Ловить акул сетями не так эффектно, как бить их гарпуном, но зато куда более продуктивно.

Мы забрасываем сети под вечер, так как акулы охотятся главным образом ночью. Перед заходом солнца мы садимся на наши три небольшие лодки и отправляемся на акульи пастбища у Вэстерн-Шоулз или Кейп-Лукаут. В лодке — десять сетей, каждая оснащенная двумя якорями и четырьмя буями. Якоря удерживают сеть на месте, а буи отмечают на поверхности, где она находится. К нижнему краю сети привязаны свинцовые грузила, которые оттягивают сеть вниз, а нанизанные на верхний край небольшие пробковые буйки поддерживают ее в вертикальном положении.

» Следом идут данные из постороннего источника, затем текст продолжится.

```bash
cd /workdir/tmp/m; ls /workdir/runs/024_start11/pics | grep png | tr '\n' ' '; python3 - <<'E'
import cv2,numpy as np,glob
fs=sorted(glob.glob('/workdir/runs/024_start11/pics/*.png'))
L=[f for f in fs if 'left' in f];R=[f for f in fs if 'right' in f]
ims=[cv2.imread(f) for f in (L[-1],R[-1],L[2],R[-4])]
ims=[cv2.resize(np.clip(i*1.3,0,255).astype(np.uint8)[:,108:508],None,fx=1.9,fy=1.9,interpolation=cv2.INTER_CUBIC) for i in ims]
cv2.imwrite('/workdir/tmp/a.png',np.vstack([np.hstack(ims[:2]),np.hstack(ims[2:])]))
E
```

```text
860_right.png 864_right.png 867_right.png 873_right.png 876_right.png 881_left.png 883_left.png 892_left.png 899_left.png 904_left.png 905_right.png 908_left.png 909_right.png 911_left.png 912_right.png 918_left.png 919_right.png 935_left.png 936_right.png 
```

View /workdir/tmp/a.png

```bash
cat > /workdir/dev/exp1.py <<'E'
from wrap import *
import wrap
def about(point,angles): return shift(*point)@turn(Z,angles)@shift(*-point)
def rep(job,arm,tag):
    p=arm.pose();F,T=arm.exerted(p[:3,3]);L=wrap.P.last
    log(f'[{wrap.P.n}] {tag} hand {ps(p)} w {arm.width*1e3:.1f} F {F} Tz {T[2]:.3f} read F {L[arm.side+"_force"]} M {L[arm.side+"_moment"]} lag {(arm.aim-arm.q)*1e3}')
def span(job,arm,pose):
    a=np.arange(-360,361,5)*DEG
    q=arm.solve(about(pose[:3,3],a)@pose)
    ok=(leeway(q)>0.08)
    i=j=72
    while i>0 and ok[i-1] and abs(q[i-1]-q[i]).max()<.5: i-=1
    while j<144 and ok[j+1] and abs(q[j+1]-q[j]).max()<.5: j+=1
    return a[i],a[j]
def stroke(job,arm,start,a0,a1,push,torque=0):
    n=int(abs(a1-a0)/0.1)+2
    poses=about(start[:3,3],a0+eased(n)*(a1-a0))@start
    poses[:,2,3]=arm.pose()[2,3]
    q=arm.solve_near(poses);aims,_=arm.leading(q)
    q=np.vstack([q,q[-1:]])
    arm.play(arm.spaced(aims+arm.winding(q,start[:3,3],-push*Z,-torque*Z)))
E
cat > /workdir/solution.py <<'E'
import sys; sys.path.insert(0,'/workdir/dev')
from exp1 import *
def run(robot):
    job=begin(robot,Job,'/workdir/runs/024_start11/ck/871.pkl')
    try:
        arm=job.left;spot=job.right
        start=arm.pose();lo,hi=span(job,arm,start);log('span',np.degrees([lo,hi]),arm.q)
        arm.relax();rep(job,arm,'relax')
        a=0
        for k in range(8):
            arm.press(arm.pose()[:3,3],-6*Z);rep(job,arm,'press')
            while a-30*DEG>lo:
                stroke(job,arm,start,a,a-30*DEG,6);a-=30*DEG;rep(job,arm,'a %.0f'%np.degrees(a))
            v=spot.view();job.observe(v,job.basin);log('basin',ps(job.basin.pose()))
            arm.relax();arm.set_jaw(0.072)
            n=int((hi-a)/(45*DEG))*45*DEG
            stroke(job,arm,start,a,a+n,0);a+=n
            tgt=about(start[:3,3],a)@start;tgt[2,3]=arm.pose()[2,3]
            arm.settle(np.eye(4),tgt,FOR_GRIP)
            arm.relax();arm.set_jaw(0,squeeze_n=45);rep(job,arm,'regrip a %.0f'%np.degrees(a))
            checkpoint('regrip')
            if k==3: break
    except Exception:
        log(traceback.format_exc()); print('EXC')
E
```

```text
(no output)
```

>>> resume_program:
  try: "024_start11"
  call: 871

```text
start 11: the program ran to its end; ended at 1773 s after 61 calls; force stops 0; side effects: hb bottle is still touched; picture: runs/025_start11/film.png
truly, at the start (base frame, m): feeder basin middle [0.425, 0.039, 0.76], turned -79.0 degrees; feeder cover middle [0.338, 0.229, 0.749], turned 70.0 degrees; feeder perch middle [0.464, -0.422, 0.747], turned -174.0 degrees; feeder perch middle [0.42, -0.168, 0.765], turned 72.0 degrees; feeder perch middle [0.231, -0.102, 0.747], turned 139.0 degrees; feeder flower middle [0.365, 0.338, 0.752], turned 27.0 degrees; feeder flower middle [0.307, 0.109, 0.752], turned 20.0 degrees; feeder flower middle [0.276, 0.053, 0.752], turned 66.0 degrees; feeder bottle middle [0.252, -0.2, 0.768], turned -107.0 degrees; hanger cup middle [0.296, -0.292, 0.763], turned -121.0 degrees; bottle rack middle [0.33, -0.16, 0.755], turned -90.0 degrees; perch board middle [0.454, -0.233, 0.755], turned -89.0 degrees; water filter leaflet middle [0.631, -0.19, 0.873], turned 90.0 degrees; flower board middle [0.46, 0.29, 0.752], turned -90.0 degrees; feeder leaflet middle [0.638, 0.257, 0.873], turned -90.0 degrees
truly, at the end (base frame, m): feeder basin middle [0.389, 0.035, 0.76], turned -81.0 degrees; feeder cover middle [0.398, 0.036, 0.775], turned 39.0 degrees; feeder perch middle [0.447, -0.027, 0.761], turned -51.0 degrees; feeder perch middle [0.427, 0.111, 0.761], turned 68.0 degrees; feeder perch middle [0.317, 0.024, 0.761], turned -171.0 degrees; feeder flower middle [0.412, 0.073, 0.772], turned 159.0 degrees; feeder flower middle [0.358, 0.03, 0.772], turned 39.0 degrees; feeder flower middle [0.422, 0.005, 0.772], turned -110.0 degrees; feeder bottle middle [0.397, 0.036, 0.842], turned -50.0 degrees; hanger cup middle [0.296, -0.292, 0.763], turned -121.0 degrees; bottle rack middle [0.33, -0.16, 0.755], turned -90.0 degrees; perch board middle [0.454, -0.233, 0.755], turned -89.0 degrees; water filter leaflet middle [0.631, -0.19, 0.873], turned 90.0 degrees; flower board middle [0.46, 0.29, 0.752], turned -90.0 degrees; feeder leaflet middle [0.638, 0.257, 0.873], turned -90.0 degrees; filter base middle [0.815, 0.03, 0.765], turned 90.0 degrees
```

Сети висят в воде, как занавес. Они идут одна за другой параллельно берегу, примерно в километре от него, так что акул, которые направляются за добычей на мелководье, встречает сплошная загородка из сетей. Это так называемые «жаберные» сети. Ромбовидные ячеи позволяют акуле просунуть в них голову, но цепляются за спинной плавник. Попавшая в ловушку акула не может дать задний ход. Она просто физически не в состоянии этого сделать. Она висит, подвешенная за плавник, и пытается освободиться, крутясь вокруг своей оси. От этого она запутывается еще сильнее. Нередко она обматывает сеть вокруг жаберных щелей и умирает от удушья.

Перед рассветом мы идем за своей добычей. Мы вытаскиваем сеть. Ведя лодку вдоль «полотна», мы перебираем руками верхний край с буйками. Как только на поверхности появляется голова акулы, ее цепляют крюком за пасть. Затем бьют колотушкой по голове и, надеясь, что она мертва, закидывают на борт.

Иногда мы ставим яруса. К длинному канату — хребтине, закрепленному с двух сторон якорями и буями, прицеплены поводки — веревки около двух метров длиной, сращенные с цепью, на конце которой находится стальнойкрюк с насаженной на него приманкой. Таких ярусов ставится от двадцати пяти до пятидесяти штук. Когда наутро мы вытаскиваем добычу, нам часто достаются одни лишь акульи головы. Все остальное съедено их сородичами-каннибалами. Иногда акулы продолжают свое пиршество даже в то время, как мы выбираем яруса.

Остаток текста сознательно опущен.